Robert Edgar, provost at Kresge College where Miss Liu attended, said simply:

“Alice was bright and lovely. Like a bird, she was full of song. Now she is struck down. I’m full of sorrow.”

“What happened needn’t have happened, and needn’t happen again,” Ring told the silent convocation. “Take an active stand,” she urged. “If we need better busing, let’s ask for it; if we need better lighting, let’s ask for that. Let’s do what we can.”

The University Chamber Singers ended the convocation with the singing of a 15th Century memorial mass.

Source: “Slaying Victims Named As Missing UCSC Coeds”, Santa Cruz Sentinel, February 21, 1973

Two Coeds Missing

Two UCSC coeds described as “frequent hitchhikers” by Santa Cruz police are reported missing in two different cases.

The first is Alice Liu, 20, 431 Locust St. Her roommate, Julie Chang, reported the woman as missing since Monday. Miss Chang told police that the missing woman told her that she was about to hitchhike to campus Monday afternoon, and has not returned.

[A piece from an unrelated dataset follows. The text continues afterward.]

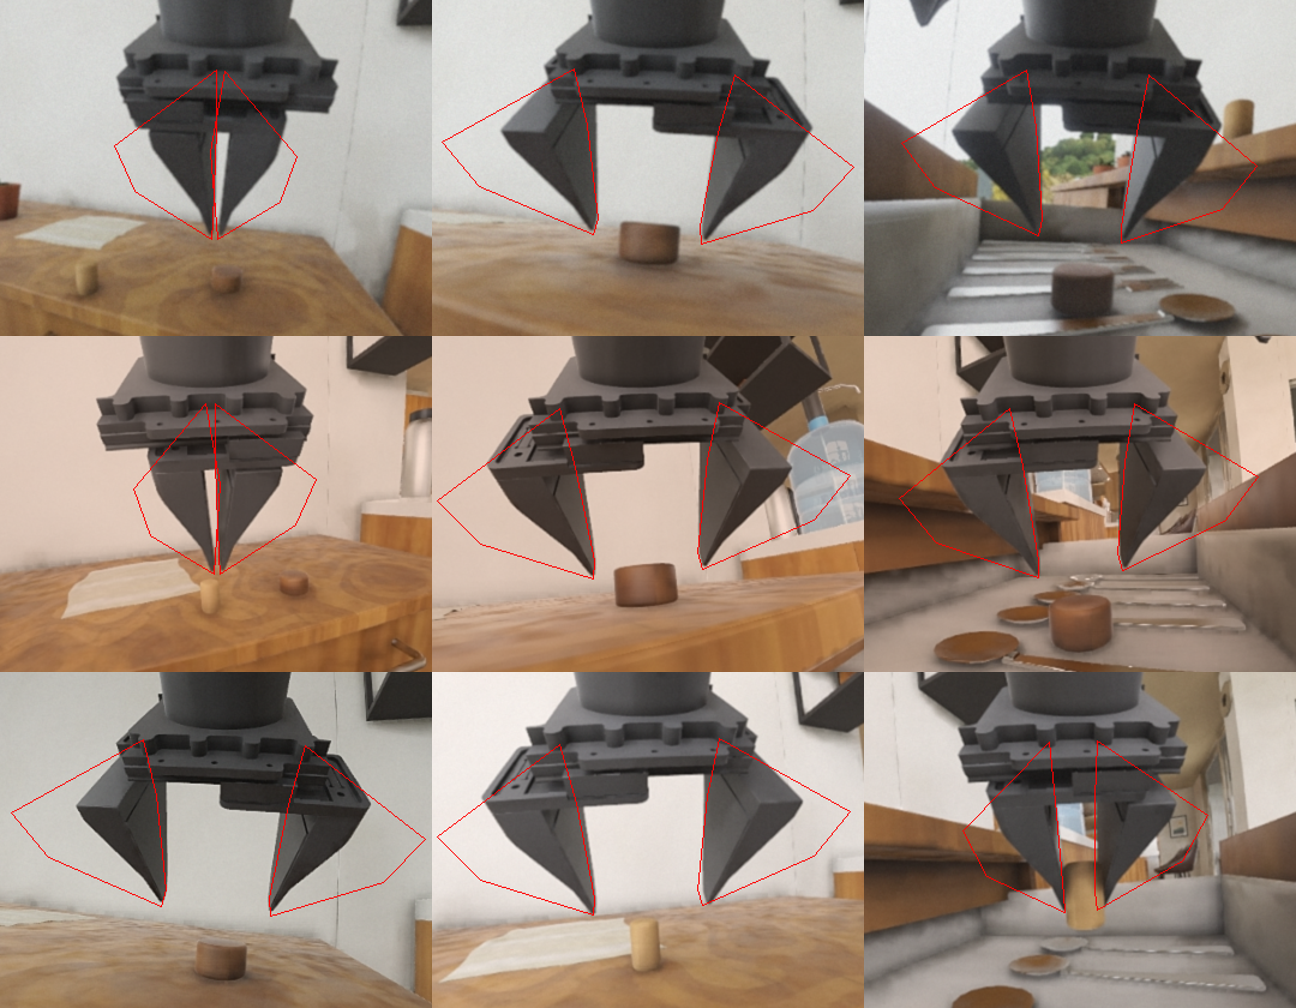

Miss Chang said that the coed has never stayed away from the residence all night before. Police have issued an all points bulletin for the coed. She is described as Chinese, wearing bell bottom blue jeans, a pullover sweater of an unknown color, a gray pea coat and brown desert boots. She is 5 feet 2 inches and weighs 111 pounds.

Police are also looking for Rosalind Thorpe, about 22, 220 Mott Ave. who was last seen Monday at 7 p.m. heading toward a lecture at UCSC. A friend of Miss Thorpe, Lynn Nakabayshi, told police that Miss Thorpe missed the bus to the campus and has been known to hitchhike if she misses the bus.

Miss Thorpe is 5 feet 6 inches and has a heavy build, according to police. She is white, has long light brown hair and was wearing black pants, a pea coat and pink and purple boots. She also wears glasses, police said.